Il nome di Bebio Italico, quando è saltato fuori, era del tutto sconosciuto. È tutt’ora vivo l’enigma di come
possa esser sopravvissuto questo nome sconosciuto in un solo manoscritto della tradizione e di datazione tarda.
In realtà si è trovata attestazione di un certo Bebio Italico nelle iscrizioni epigrafiche. A fine Ottocento si è
trovata in Licia un’epigrafe greca che cita il nome di un certo Publio Bebio Italico che era un legato
dell’imperatore in Grecia. Si è riuscito comunque a datare con più precisione quest’Ilias ed è stata datata al
quinquennio aureo, i primi cinque anni dell’impero di Nerone, gli anni del buon governo di Nerone sotto il
priorato di Seneca e Burro. Adesso questa identificazione è abbastanza accettata. Si è persino riuscito a
individuare e descrivere un certo cursus honorum di questo personaggio che fino a poco tempo fa era del tutto
sconosciuto. Noi abbiamo tracce di questo personaggio fino a dopo il 90 d.C. L’opera, quindi, è stata scritta
probabilmente in età Neroniana. Alcuni lo datano sotto il quinquennio aureo altri invece più avanti, sotto la
congiura dei Pisoni, attorno al 65 d.C.
Pare abbastanza presente l’influsso di Seneca in quest’opera. È quindi necessario notare la presenza
nell’opera di cose caratteristiche senecane, dell’età dei flavi e dell’età di Nerone.
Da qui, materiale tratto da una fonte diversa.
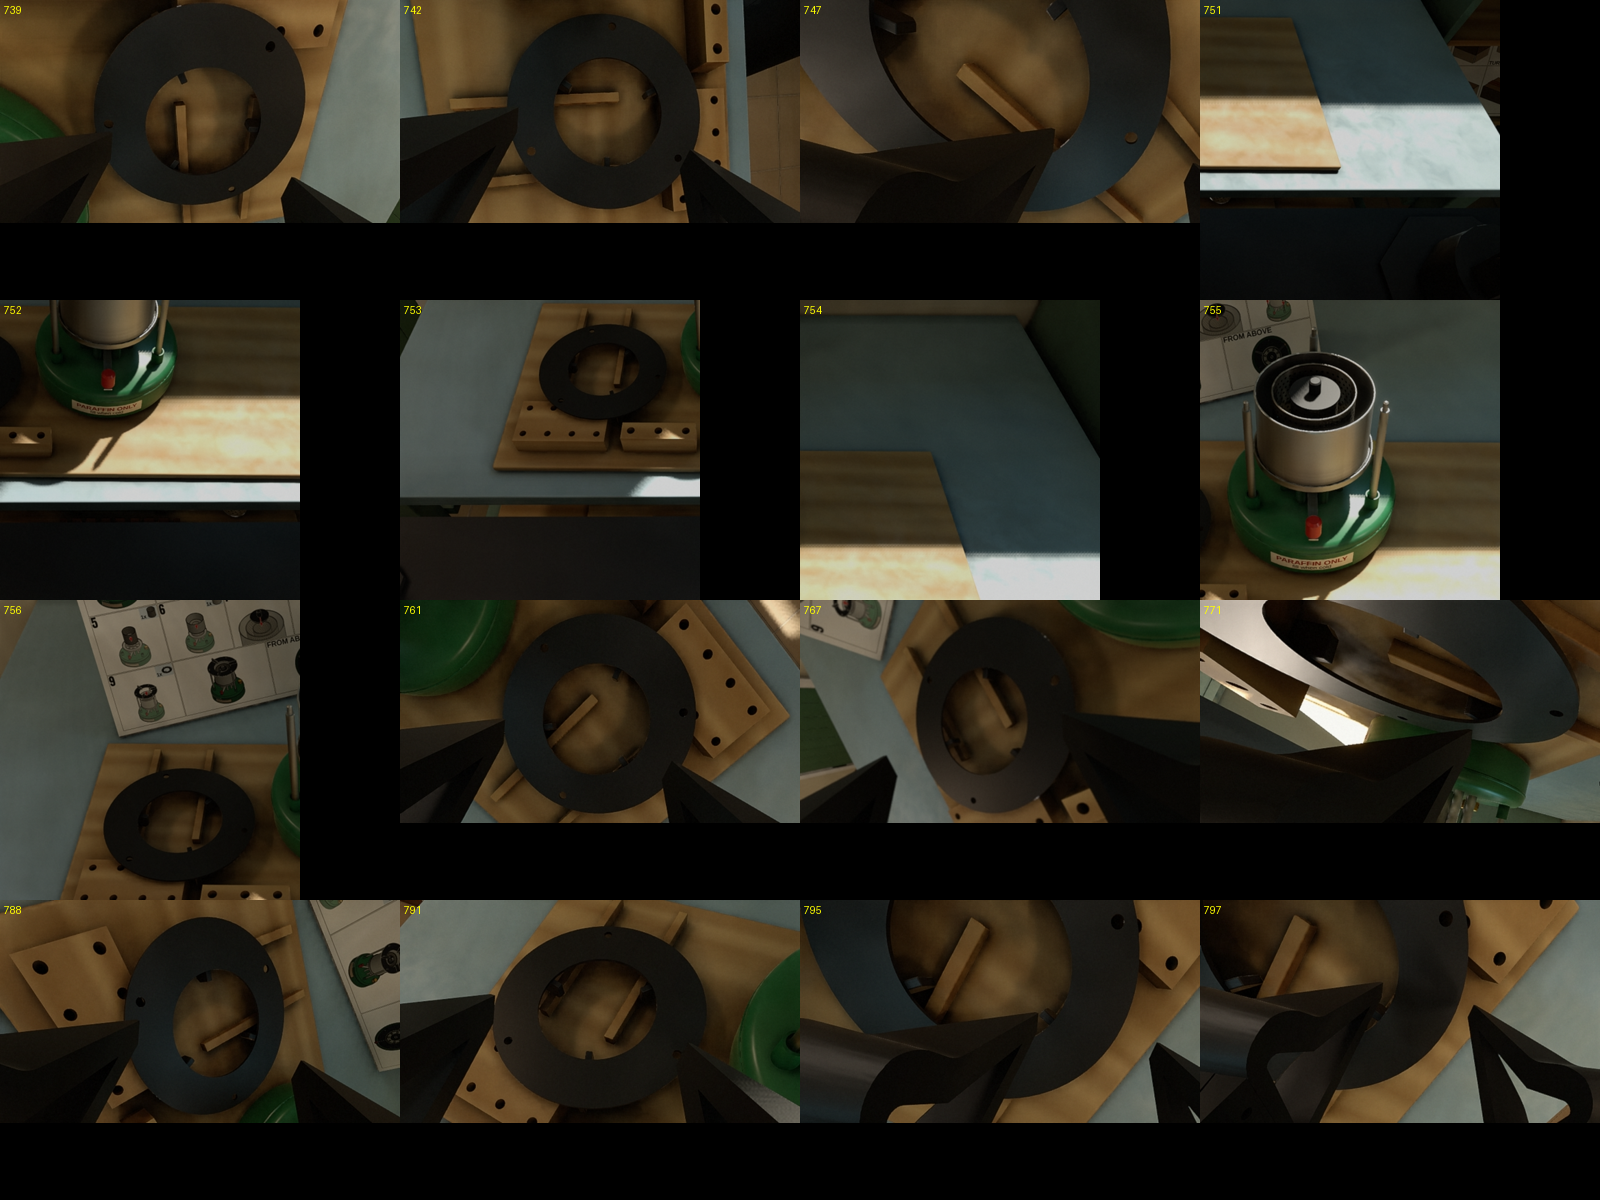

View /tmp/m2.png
Nella descrizione dello scudo,
ad esempio, ci sono parti non presenti nell’Iliade e che sono molto vicine alla propaganda neroniana (cfr.
Morelli 1914, Nerone e i poeti).
Bisogna quindi tenere presente che la datazione è circoscritta ma incerta e quindi è bene tenere presente
possibili riferimenti che possano fornire ulteriori indicazioni.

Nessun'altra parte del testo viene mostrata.